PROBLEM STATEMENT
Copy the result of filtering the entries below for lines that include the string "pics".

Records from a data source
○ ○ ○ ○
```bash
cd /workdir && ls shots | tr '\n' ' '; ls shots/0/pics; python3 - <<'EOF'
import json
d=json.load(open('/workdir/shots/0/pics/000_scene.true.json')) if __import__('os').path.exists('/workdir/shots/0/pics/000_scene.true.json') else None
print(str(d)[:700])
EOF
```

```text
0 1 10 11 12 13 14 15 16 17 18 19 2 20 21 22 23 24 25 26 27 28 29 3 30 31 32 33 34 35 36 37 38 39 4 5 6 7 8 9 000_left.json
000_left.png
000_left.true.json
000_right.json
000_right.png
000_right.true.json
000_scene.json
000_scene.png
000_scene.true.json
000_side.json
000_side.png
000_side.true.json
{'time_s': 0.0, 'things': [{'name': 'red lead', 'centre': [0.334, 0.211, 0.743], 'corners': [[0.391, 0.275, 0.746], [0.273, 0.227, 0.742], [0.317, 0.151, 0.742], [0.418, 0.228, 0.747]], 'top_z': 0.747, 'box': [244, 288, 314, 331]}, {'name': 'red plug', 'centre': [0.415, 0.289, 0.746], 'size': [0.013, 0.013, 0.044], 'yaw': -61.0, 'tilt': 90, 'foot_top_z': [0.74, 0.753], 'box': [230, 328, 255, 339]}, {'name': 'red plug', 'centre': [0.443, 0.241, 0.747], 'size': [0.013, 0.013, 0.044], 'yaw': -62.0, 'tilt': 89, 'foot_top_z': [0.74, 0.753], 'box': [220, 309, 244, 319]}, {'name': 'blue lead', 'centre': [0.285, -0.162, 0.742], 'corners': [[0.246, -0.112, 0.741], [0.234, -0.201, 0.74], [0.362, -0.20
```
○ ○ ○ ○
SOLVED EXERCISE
cd /workdir && ls shots | tr '\n' ' '; ls shots/0/pics; python3 - <<'EOF'
d=json.load(open('/workdir/shots/0/pics/000_scene.true.json')) if __import__('os').path.exists('/workdir/shots/0/pics/000_scene.true.json') else None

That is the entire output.